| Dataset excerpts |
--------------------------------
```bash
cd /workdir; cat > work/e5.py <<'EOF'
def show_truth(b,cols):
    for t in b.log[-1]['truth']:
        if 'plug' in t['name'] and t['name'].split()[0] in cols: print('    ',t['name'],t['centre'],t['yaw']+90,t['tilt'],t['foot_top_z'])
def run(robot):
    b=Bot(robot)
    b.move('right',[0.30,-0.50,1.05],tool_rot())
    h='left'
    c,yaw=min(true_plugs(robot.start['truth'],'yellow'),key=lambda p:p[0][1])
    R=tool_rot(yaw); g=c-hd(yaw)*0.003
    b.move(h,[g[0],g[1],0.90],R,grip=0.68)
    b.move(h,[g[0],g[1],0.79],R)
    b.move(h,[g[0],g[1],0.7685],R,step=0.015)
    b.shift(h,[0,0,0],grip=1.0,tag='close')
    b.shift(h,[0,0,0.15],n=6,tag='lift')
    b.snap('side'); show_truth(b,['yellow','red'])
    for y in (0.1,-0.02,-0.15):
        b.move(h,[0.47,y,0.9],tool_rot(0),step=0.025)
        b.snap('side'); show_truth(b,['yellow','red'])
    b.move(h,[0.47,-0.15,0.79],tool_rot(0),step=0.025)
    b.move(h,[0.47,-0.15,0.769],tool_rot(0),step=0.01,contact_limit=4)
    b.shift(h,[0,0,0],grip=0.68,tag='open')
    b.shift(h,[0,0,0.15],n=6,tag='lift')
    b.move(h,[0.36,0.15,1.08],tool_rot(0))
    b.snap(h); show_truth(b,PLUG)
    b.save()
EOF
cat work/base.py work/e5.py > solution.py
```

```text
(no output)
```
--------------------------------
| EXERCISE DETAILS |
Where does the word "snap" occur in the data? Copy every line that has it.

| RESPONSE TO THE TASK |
    b.snap('side'); show_truth(b,['yellow','red'])
        b.snap('side'); show_truth(b,['yellow','red'])
    b.snap(h); show_truth(b,PLUG)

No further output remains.